The ICIR can report that some mainstream media had reported on Wednesday, May 31 that the CBN had devalued the naira.
AbdulMumin said, “The attention of the Central Bank of Nigeria (CBN) has been drawn to a news report by the Daily Trust newspaper of June 1, 2023 titled, ‘CBN Devalues Naira To 630/$1.’
“We wish to state categorically that this news report, which in the imagination of the newspaper is exclusive, is replete with outright falsehoods and destabilising innuendos, reflecting potentially wilful ignorance of the said medium as to the workings of the Nigerian Foreign Exchange Market.”
The apex bank said the exchange rate at the Investors & Exporters (I&E) window traded this morning, June 1, at N465/US$1 and had been stable around this rate for a while.

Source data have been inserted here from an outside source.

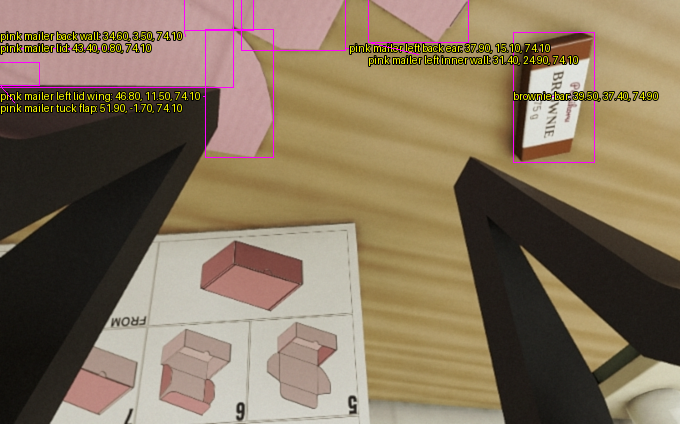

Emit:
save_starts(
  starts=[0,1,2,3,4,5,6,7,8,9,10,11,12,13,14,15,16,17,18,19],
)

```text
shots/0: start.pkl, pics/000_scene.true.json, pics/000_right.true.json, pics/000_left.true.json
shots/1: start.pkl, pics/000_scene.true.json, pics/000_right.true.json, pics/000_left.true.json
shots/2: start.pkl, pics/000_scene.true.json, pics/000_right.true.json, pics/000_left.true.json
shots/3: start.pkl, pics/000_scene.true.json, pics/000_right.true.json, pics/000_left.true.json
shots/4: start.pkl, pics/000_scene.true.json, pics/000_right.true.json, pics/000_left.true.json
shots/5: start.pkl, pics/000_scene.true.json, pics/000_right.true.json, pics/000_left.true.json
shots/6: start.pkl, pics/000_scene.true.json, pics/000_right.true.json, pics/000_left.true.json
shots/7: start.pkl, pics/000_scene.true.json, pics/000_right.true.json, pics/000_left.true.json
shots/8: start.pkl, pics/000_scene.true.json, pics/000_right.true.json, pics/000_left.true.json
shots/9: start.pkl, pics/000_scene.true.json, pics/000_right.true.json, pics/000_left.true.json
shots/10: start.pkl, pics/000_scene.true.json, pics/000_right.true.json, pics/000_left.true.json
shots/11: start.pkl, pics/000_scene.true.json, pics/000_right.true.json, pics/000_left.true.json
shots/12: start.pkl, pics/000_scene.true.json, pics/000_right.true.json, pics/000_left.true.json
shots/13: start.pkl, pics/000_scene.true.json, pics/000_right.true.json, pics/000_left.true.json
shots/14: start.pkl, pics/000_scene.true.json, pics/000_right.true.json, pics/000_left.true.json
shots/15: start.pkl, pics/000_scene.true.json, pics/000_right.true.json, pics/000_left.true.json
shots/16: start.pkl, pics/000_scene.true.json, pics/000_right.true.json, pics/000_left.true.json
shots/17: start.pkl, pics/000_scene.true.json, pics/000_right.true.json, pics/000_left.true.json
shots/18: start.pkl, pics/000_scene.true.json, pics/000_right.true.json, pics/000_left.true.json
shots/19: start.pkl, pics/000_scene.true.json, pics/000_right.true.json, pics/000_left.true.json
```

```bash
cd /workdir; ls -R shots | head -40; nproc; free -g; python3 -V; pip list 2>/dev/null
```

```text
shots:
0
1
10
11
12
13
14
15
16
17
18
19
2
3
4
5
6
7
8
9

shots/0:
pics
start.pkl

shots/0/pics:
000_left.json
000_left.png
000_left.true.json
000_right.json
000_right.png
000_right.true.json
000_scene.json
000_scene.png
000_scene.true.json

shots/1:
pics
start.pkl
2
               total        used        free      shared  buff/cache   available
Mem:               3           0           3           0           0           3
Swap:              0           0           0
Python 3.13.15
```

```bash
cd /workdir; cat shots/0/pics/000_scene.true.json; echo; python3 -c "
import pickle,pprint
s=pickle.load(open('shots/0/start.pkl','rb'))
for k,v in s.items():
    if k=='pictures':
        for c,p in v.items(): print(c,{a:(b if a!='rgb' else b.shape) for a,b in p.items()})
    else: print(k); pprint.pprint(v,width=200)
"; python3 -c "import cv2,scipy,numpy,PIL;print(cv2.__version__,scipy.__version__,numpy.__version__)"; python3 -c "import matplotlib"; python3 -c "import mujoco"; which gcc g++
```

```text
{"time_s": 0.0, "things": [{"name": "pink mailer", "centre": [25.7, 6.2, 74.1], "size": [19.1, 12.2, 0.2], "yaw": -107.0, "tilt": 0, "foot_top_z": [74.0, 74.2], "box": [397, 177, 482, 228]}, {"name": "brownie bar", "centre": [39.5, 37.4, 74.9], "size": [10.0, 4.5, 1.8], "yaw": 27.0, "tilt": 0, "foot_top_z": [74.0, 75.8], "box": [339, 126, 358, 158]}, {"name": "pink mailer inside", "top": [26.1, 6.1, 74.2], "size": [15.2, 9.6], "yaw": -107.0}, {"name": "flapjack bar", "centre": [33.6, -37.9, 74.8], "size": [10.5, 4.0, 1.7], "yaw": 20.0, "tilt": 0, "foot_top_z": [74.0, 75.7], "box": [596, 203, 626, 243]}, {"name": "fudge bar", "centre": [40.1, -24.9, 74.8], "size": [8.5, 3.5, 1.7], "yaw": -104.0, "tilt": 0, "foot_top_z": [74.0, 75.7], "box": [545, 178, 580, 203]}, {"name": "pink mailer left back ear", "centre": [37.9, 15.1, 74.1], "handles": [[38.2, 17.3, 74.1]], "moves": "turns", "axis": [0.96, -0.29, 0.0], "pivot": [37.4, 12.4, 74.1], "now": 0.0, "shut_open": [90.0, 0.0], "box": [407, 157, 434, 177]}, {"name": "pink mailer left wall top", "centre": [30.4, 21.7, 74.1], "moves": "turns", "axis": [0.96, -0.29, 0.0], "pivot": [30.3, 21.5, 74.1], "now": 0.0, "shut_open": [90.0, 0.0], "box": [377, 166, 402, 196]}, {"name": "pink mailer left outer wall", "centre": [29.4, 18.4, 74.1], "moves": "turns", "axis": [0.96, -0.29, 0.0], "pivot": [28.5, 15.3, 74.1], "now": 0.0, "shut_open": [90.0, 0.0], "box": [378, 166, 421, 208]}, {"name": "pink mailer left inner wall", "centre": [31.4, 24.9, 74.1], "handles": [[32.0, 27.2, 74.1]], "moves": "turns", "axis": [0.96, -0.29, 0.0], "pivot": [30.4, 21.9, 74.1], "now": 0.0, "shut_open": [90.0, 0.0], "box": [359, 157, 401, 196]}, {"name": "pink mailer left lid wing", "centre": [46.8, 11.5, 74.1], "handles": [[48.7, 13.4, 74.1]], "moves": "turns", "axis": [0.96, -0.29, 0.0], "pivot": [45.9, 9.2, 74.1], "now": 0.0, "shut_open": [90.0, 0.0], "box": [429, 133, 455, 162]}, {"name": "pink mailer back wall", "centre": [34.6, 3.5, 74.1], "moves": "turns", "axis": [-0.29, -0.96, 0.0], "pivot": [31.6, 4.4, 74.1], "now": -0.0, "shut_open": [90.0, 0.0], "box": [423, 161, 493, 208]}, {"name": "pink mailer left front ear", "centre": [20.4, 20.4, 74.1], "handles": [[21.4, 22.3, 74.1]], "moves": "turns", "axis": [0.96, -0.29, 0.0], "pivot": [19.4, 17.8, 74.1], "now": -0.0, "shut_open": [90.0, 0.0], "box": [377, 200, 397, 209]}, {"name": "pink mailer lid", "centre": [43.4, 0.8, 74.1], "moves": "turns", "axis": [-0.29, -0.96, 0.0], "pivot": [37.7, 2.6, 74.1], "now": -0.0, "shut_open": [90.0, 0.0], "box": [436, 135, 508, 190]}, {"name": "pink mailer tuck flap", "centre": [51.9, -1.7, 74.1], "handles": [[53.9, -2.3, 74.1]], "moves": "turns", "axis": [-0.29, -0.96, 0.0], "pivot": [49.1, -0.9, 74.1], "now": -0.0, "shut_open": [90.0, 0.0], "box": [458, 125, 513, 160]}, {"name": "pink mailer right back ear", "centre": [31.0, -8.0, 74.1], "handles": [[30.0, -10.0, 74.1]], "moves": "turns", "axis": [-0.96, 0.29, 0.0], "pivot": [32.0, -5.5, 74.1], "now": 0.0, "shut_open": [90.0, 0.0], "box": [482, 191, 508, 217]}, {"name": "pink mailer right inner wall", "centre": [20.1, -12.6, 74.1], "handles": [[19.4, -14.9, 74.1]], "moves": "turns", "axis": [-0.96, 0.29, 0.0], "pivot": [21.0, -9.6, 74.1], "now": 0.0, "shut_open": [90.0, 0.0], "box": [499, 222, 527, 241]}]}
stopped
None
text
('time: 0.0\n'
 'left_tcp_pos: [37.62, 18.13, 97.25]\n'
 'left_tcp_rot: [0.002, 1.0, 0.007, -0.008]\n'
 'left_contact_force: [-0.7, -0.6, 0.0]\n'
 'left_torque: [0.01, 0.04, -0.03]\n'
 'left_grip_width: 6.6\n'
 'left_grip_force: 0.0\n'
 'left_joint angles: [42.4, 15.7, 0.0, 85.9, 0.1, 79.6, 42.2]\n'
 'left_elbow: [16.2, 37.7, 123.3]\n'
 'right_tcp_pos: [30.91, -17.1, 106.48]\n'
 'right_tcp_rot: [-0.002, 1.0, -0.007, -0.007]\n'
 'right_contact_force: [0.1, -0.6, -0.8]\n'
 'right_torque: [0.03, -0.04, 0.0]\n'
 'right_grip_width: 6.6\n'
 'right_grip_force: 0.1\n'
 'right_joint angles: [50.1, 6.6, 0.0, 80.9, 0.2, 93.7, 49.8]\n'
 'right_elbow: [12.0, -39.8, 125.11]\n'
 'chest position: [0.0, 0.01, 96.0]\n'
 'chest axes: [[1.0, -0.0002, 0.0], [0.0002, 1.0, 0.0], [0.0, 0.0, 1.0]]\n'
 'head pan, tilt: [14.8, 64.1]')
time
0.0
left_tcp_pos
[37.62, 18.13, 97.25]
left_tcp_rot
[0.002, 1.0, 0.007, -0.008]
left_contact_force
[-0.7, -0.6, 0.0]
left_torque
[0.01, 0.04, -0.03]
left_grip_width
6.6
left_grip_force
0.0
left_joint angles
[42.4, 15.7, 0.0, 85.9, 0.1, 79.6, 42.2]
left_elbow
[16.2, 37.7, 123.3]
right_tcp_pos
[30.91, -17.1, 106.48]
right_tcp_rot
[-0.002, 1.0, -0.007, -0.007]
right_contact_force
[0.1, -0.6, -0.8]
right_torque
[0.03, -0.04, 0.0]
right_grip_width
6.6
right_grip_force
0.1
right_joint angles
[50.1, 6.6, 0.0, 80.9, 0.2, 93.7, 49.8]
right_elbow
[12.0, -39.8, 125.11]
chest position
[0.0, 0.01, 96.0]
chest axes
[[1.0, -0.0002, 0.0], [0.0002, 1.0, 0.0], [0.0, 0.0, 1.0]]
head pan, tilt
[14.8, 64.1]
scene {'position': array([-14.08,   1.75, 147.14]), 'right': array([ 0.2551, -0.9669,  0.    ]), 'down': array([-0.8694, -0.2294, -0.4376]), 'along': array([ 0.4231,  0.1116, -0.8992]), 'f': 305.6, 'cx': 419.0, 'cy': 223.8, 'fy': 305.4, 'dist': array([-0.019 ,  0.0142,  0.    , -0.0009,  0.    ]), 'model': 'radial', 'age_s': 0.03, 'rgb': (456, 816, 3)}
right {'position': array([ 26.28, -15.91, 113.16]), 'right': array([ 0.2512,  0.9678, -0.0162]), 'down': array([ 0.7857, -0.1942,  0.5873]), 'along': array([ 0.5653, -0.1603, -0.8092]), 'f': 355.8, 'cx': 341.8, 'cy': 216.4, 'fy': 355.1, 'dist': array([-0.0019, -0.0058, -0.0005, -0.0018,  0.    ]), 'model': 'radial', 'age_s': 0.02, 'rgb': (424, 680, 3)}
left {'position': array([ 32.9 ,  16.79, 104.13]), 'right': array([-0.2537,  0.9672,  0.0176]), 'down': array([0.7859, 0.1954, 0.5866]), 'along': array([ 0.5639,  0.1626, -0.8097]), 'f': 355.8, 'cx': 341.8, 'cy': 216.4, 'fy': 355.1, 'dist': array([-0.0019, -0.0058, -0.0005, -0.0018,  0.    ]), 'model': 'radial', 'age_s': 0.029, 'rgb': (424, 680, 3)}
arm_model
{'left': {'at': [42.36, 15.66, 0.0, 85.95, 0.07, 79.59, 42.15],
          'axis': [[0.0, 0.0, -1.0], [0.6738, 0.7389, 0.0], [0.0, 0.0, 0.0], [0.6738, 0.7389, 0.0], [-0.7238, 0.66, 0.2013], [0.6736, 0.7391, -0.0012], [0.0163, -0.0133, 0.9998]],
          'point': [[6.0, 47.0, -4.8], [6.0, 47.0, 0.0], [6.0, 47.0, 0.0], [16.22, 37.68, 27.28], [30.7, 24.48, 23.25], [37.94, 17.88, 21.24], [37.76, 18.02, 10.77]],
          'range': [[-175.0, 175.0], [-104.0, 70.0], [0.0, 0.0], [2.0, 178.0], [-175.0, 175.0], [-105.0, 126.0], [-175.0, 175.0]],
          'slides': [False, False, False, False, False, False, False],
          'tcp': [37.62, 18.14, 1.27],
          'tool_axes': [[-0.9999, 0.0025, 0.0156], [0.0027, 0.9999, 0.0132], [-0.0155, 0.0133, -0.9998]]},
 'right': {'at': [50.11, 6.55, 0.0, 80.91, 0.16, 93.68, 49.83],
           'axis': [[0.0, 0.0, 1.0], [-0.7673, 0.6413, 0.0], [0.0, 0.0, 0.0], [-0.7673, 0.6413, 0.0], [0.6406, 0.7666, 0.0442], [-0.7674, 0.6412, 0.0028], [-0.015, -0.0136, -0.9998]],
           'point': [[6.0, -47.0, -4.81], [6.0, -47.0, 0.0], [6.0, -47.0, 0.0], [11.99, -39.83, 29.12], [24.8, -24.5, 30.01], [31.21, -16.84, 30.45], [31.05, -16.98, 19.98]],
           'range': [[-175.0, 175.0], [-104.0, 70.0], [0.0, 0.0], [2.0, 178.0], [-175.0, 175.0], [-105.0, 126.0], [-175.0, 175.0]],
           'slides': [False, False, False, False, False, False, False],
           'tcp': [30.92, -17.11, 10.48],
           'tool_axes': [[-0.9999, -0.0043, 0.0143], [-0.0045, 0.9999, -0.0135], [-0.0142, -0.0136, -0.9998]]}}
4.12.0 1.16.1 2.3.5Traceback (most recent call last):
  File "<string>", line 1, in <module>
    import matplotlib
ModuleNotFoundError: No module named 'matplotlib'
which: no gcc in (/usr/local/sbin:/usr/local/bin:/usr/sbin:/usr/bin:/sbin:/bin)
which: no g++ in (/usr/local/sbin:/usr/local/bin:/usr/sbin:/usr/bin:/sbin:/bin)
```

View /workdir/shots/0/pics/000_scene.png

The regulatory authority urged the public to ignore the news report, as it was speculative and calculated to cause panic in the market.
“Media practitioners are advised to verify their facts from the Central Bank of Nigeria before publishing in order not to misinform the public,” it added.
Meanwhile, the naira appreciated at the I&E window by 0.01 per cent to N464.47/$1 yesterday, May 31, from N464.50/$1 the previous day.
At the parallel market, it appreciated to N760/$1 yesterday from N766/$1 the previous day.
The ICIR reports that the last official devaluation of the naira was in May 2021 when the CBN adopted the Nigerian Autonomous Foreign Exchange Rate (NAFEX), known as the Investors’ and Exporters’ (I&E) forex window rate, as its official exchange rate to the dollar.
Devaluation is the deliberate downward adjustment of the value of a country’s money relative to another currency, group of currencies, or currency standards.
A country can devalue its currency for reasons like boosting exports, narrowing down trade deficit, managing sovereign debts, tackling inflation, boosting purchasing power for foreign activities, guarding against currency wars, and controlling negative investors’ sentiment.